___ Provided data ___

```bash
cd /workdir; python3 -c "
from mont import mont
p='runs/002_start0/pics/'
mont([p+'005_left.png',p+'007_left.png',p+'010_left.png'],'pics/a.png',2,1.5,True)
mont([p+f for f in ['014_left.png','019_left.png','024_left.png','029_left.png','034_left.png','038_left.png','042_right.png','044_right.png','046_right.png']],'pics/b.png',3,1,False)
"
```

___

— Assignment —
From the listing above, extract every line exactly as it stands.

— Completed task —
```bash
cd /workdir; python3 -c "
from mont import mont
p='runs/002_start0/pics/'
mont([p+'005_left.png',p+'007_left.png',p+'010_left.png'],'pics/a.png',2,1.5,True)
mont([p+f for f in ['014_left.png','019_left.png','024_left.png','029_left.png','034_left.png','038_left.png','042_right.png','044_right.png','046_right.png']],'pics/b.png',3,1,False)
"
```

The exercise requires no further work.